What draws us to write often comprises that which presents our greatest challenge when writing a story, or novel.
The psychic and emotional wounds that compel us to write present the greatest, and yet oftentimes, most invisible obstacles we encounter throughout the process of crafting and refining our stories for public consumption.
So what are these demons that lay in wait upon the trail we hew in seeking to manifest our dreams, the demons that rear their heads, beautiful and ugly that can distract and pull me from the path as ordered by my heart?
They come in many sizes and shapes.
The one that stands foremost in my mind is my need and desire to achieve perfection. A priest introduced me to this battle when stating, quite carefully, “Perfection is the enemy of good.” He offered this axiom during a session of spiritual direction that he conducted with me.
Brought up in a southern Pentecostal church by a strict Baptist mother, I’d never heard the words he had used brought together like that. Put another way, “Don’t let your desire for perfection, Anjuelle, destroy the good you have accomplished.”
They really struck me.
I like for everything to be just right in whatever I do or set out to accomplish
Most writers want the same.
But what is just right? Rather what does just right entail? Does it satisfy the reader?
What is the process of achieving or accomplishing, creating that which is just right?
Does Goldilocks know?
The porridge she ate in the home of The Three Bears was just right. Their bed that she slept in was just right.
The chair upon which she sat when eating the porridge was just right.
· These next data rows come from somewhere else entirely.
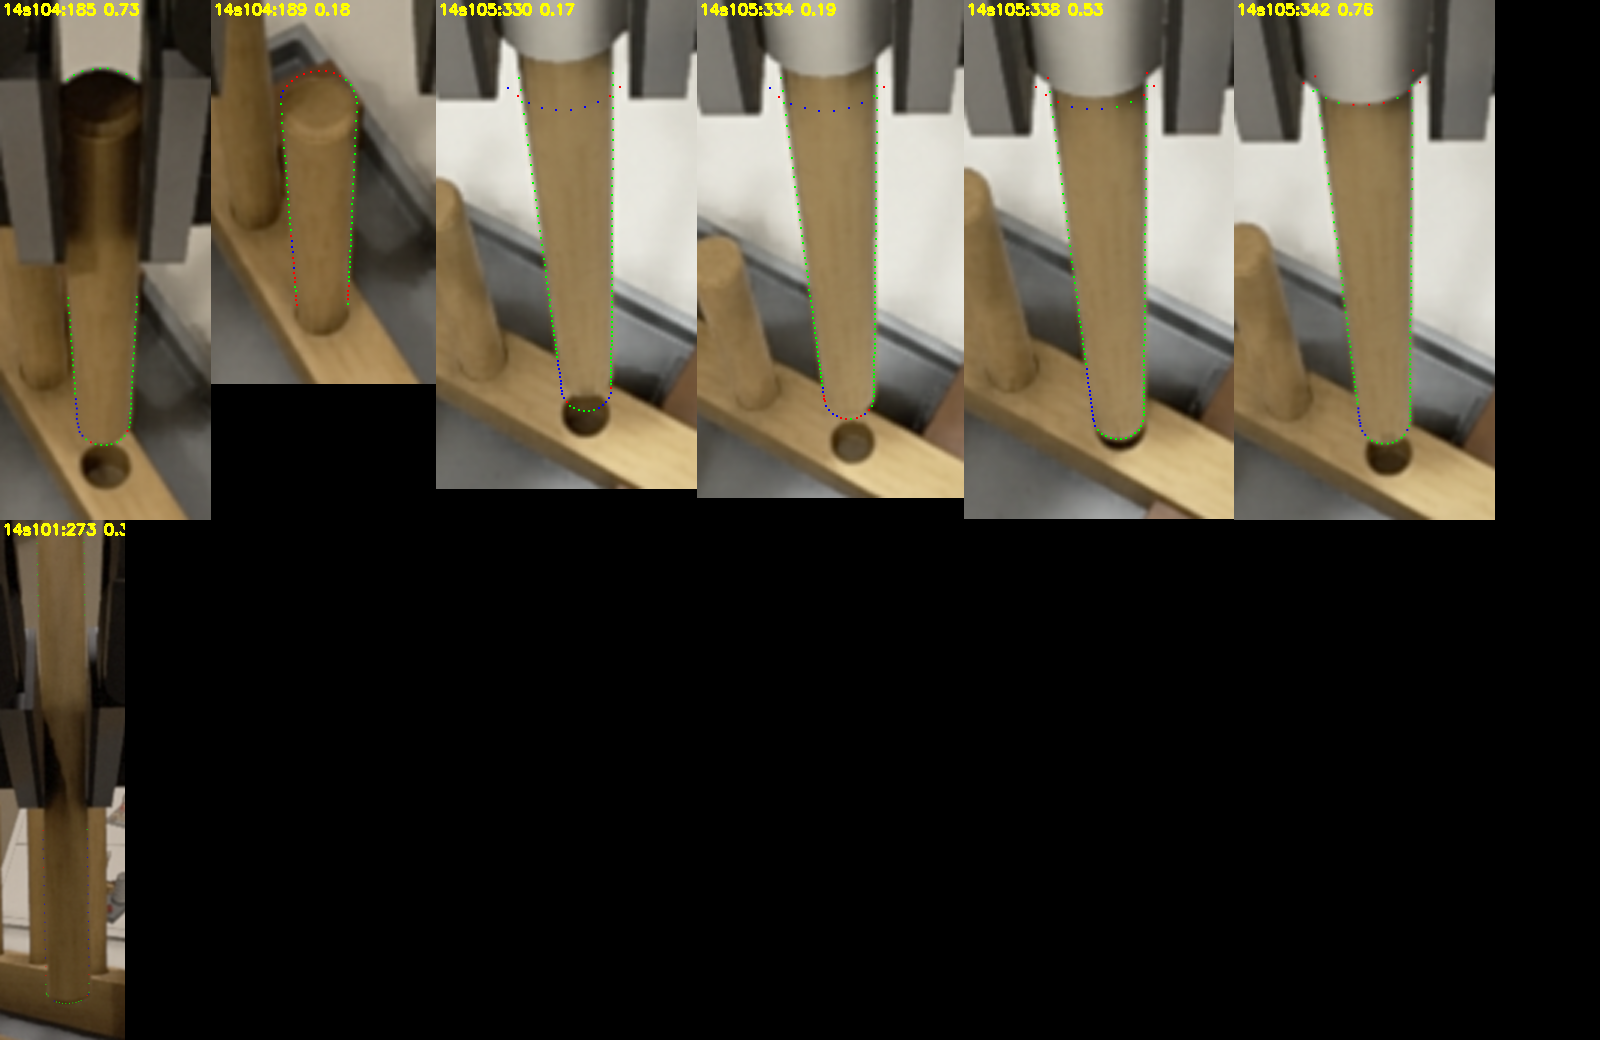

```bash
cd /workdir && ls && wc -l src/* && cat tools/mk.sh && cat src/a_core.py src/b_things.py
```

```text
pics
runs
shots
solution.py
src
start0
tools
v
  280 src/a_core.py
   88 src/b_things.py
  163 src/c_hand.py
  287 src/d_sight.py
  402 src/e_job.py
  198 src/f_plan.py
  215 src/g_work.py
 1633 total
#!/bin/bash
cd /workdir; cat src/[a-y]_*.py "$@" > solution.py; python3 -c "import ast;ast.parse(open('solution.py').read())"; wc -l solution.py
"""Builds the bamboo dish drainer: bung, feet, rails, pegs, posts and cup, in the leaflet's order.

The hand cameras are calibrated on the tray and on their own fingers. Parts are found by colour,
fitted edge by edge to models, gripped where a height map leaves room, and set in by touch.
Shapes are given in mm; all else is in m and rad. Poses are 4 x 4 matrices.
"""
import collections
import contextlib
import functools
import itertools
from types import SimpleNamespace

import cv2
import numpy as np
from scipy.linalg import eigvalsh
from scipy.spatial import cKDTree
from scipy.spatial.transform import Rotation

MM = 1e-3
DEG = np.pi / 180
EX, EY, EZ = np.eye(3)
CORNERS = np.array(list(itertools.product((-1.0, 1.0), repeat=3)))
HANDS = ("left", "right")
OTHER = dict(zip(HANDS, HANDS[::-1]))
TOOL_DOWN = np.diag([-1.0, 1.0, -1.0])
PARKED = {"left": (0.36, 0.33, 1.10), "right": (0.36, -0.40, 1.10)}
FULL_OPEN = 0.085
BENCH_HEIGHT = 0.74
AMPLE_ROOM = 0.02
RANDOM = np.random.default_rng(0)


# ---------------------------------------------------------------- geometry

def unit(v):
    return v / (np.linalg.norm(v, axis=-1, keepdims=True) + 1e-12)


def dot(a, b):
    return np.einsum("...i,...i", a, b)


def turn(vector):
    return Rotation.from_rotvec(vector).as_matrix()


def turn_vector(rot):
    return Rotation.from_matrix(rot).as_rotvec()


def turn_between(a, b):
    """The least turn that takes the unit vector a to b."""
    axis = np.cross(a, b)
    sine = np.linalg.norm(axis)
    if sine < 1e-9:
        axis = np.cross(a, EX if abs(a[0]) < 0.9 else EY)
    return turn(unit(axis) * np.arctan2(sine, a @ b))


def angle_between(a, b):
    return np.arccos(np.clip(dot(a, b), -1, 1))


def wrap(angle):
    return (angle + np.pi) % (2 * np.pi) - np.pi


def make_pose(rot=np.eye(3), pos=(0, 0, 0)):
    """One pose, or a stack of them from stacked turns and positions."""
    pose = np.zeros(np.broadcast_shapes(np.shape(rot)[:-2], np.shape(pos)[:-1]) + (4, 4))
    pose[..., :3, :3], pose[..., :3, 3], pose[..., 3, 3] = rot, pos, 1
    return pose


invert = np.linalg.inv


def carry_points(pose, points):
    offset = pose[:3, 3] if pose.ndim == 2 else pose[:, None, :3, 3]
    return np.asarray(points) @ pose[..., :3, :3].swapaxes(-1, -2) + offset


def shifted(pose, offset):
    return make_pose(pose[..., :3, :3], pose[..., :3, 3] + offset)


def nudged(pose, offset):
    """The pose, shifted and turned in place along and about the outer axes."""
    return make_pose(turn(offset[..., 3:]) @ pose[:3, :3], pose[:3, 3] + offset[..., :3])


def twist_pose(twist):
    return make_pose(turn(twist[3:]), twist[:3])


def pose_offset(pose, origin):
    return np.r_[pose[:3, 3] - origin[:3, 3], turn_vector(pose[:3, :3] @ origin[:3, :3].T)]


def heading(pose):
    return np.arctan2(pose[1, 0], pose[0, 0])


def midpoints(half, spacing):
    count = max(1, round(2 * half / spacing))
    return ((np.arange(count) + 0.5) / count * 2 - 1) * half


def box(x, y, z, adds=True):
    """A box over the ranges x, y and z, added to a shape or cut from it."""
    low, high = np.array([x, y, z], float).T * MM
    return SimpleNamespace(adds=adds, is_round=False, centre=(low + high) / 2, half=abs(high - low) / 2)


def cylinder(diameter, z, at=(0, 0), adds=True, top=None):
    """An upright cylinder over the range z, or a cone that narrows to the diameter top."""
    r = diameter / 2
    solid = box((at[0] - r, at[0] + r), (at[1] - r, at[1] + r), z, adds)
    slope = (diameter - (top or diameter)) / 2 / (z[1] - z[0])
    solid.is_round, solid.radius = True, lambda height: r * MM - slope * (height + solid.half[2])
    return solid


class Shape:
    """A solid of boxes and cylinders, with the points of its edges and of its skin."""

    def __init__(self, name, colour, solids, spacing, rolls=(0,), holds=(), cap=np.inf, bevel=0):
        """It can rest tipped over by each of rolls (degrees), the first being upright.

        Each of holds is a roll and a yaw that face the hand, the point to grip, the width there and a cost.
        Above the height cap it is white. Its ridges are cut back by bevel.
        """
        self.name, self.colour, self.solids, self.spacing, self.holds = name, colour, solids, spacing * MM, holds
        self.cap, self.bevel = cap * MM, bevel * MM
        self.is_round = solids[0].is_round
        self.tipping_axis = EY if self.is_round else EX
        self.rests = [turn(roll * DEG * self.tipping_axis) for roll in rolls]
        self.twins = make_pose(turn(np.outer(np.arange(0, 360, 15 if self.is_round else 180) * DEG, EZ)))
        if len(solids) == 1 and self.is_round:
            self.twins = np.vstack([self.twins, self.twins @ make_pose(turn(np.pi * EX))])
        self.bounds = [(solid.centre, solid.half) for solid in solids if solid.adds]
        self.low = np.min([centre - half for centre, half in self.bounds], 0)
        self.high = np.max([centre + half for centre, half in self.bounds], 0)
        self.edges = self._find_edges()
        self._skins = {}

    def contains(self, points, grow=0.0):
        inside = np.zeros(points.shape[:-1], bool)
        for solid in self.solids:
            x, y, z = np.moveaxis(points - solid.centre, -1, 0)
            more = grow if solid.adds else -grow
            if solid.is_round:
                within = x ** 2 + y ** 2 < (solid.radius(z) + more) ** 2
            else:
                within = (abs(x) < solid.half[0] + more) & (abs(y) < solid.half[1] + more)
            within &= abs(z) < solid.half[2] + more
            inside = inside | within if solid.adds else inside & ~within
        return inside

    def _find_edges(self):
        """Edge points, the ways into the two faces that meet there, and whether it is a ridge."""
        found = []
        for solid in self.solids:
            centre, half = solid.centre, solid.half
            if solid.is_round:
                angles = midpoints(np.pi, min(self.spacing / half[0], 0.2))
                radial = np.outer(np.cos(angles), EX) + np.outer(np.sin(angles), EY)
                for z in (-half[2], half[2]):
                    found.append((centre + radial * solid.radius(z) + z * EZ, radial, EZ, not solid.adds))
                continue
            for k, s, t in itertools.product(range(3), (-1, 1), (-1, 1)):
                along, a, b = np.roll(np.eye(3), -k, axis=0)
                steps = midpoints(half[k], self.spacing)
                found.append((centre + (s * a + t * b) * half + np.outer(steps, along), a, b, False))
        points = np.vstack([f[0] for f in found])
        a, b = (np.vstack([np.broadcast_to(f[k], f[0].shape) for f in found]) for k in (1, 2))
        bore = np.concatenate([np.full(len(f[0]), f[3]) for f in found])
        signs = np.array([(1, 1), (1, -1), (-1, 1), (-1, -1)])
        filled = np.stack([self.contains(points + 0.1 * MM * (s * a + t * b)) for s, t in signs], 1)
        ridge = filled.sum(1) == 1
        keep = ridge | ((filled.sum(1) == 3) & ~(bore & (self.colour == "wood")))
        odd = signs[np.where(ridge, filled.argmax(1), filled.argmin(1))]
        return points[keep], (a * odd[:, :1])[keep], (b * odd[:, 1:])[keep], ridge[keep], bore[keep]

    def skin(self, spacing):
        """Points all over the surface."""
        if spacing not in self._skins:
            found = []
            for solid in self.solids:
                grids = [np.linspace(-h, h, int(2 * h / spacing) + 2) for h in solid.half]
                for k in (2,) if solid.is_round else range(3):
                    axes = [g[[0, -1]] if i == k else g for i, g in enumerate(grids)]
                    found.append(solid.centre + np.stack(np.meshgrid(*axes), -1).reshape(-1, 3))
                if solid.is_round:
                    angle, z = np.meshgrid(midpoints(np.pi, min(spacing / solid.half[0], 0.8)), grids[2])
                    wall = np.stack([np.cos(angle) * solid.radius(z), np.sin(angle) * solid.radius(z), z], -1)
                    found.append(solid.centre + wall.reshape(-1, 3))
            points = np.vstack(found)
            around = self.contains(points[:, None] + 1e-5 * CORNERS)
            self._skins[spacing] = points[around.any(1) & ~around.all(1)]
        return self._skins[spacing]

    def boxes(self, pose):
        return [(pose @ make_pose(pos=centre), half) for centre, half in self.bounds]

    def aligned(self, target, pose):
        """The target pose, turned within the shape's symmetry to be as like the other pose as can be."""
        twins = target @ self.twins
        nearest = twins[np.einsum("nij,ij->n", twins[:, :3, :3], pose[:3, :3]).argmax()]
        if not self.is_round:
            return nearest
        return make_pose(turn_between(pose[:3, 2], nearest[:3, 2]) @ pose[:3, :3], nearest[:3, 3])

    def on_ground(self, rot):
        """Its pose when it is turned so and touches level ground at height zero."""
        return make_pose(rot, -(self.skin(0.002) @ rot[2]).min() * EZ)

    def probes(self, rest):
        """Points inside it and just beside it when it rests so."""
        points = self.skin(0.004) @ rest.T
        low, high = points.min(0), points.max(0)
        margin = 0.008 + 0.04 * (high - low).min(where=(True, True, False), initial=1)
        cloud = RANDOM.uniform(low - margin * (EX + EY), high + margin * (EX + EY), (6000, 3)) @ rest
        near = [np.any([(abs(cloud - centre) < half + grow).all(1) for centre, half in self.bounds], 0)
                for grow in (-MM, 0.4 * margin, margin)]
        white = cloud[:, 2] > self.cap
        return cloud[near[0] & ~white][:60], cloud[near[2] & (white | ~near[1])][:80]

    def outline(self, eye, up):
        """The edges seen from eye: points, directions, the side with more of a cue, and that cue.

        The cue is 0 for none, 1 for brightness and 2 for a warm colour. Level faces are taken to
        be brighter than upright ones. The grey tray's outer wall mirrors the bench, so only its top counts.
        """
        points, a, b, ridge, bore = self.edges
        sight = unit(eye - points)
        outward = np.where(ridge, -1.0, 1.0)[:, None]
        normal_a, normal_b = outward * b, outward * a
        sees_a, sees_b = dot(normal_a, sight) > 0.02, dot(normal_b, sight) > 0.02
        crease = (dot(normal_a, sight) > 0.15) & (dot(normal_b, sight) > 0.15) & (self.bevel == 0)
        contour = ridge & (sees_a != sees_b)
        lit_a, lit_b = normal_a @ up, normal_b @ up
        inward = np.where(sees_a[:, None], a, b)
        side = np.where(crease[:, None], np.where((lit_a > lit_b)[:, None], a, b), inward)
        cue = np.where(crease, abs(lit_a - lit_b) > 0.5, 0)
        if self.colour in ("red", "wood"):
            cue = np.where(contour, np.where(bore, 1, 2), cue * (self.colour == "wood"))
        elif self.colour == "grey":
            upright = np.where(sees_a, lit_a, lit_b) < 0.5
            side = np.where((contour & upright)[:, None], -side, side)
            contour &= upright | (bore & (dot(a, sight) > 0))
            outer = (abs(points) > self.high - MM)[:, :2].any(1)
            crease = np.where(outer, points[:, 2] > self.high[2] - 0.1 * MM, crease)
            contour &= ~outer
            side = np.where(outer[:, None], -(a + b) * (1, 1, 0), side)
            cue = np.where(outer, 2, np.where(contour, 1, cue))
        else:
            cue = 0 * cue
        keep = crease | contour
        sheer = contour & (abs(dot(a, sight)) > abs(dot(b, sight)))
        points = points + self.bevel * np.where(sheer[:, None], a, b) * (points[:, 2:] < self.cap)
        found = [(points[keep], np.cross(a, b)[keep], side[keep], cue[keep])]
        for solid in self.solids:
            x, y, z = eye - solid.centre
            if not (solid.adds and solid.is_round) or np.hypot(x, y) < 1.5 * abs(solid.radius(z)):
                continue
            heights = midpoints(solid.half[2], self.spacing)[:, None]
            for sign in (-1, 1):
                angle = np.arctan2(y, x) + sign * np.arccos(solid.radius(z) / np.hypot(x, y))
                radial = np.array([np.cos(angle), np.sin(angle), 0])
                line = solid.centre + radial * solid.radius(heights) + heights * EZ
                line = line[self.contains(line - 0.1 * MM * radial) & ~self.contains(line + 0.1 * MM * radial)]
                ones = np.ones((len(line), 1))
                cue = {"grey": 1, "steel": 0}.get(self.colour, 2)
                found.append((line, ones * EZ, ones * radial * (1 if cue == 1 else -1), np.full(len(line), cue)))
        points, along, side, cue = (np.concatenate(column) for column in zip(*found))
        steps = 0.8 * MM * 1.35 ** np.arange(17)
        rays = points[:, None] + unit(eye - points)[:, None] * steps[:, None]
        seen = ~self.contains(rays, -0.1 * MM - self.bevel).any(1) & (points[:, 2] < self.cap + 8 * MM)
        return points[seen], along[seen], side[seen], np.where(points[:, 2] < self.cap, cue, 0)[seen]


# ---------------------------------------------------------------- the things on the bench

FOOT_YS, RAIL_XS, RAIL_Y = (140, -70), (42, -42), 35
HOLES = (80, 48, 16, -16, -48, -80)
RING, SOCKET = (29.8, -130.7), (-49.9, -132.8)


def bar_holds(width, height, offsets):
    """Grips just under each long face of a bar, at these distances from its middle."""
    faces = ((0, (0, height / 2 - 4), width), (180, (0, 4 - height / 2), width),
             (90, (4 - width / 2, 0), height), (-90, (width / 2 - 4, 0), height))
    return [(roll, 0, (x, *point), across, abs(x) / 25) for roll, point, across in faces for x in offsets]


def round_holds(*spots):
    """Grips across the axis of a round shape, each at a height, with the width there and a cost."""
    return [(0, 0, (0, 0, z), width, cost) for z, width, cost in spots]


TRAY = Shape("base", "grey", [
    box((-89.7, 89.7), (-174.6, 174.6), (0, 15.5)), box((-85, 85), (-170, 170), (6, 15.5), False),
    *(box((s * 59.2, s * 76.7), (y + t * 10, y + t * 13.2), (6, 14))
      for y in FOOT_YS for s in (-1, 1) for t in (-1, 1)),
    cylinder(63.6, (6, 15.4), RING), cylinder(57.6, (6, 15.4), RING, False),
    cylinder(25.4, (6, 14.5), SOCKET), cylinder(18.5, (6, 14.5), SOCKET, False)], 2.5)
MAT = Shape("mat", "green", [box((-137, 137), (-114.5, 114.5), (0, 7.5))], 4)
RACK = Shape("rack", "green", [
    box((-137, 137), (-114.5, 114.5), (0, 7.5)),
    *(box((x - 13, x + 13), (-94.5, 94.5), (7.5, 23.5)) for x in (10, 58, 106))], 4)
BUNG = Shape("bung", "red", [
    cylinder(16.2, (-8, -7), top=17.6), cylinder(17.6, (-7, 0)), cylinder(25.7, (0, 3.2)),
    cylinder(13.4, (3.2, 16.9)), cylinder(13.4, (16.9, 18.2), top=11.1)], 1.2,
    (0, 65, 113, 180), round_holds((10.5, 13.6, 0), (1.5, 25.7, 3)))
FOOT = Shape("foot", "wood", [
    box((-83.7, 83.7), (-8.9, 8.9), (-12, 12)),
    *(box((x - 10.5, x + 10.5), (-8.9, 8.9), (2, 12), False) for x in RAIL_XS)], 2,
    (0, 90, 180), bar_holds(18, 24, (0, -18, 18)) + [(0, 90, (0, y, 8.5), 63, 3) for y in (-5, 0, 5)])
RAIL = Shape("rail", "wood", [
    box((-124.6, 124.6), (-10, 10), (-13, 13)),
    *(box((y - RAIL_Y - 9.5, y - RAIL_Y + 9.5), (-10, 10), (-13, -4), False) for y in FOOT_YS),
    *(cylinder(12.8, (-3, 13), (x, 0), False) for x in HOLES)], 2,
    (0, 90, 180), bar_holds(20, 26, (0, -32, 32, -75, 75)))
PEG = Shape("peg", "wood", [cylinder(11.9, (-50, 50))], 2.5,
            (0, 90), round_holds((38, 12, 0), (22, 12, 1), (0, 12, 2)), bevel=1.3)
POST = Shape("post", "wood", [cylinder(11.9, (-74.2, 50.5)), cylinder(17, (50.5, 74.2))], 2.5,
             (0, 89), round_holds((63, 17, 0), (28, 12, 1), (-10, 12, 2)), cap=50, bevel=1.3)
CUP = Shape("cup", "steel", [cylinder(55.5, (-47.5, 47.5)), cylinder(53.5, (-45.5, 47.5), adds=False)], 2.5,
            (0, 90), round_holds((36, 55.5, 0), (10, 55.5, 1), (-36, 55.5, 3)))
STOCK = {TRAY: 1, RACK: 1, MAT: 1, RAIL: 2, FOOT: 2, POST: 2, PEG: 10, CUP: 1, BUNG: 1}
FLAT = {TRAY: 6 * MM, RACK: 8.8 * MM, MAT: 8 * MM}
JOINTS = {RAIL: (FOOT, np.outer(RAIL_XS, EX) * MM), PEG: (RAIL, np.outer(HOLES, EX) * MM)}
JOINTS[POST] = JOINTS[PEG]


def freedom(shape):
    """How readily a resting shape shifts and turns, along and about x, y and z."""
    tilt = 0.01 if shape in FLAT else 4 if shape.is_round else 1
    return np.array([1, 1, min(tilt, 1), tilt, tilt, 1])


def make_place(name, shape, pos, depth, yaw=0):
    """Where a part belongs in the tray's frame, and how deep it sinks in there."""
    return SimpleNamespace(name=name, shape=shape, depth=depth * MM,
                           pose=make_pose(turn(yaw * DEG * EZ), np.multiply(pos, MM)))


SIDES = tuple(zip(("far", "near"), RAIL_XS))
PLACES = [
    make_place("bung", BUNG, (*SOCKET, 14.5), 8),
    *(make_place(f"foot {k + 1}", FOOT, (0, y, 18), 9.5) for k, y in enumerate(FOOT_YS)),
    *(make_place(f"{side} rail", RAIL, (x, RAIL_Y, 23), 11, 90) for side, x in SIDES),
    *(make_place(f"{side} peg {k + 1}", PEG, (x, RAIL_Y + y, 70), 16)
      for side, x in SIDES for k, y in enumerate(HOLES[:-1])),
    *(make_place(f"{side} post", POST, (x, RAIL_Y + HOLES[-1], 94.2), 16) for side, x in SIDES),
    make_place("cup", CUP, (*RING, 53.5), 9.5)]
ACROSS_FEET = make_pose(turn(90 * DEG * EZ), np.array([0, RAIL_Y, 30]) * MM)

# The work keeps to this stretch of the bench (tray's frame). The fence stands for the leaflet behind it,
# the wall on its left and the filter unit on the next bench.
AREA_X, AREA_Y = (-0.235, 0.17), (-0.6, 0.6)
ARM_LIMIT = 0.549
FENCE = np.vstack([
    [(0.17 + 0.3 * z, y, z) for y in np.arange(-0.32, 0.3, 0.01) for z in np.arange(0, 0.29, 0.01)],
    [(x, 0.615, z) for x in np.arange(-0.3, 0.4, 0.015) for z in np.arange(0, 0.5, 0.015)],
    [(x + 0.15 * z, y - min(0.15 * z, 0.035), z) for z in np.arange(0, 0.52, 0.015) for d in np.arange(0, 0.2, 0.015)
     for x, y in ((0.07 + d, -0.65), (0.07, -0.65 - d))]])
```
Things fell from the state of just right when Mama, Papa and Baby Bear arrived back at home and found their beds slept in and porridge eaten.
The desire for perfection often comes dressed much like Goldilocks, beautiful, innocent-seeming, appearing to what to carry out no harm.
It is interesting to note that Robert Southey, the poet and author of The Three Bears, created the character, Goldilocks, from the elderly antagonist of a previous character in an earlier version of the story we have come to know.
This desire for excellence, all things right, slips in to our hearts and minds, slithers onto the terrain of our unconscious, makes bedfellows with our fears and doubts, eats upon our beliefs, gnaws away at our dreams, and establishes itself upon the throne of our thoughts.
And then we, the true persons that we are arrive back at the home of our true identity, and find our house has been invaded.
How often do you start out with plans and then on bringing our ideas into physical reality we encounter someone, better yet, we seek out confirmation that what we are doing is okay, or just right?
In so doing, we receive input that we readily embrace and before we know it we find ourselves off the path we set out for ourselves.
Sometimes these critics insinuate themselves and their ideas about what we are creating into our lives without our asking. The present as friends or well-wishers who want to help.
In either case, we must be careful and remain wary.
This does not mean that as writers we can simply plug ourselves to the desk or computer, and simply write without ever stopping to consider what we have written, how it compares to the standards set for presenting readers with an engaging and entertaining story.
Surely we must learn what constitutes clear and good quality writing and how to shape our stories and novels to contain and reflect that.
At the heart of this we must also and always evaluate the places we seek in which to attain these skills.
We just evaluate writing courses and instructors with our heads and our hearts.
Simply put, the best way to ensure that I don’t achieve my desired goals is to entangle myself with those who seek to divert me from my chosen task.
The most dangerous and enticing intruder to my home and that can prevent me from manifesting my dreams hopes and wishes is the Goldilocks who resides within me–the part of Anjuelle that wants perfection over all else, and thus becomes the destroyer of anything good I might create.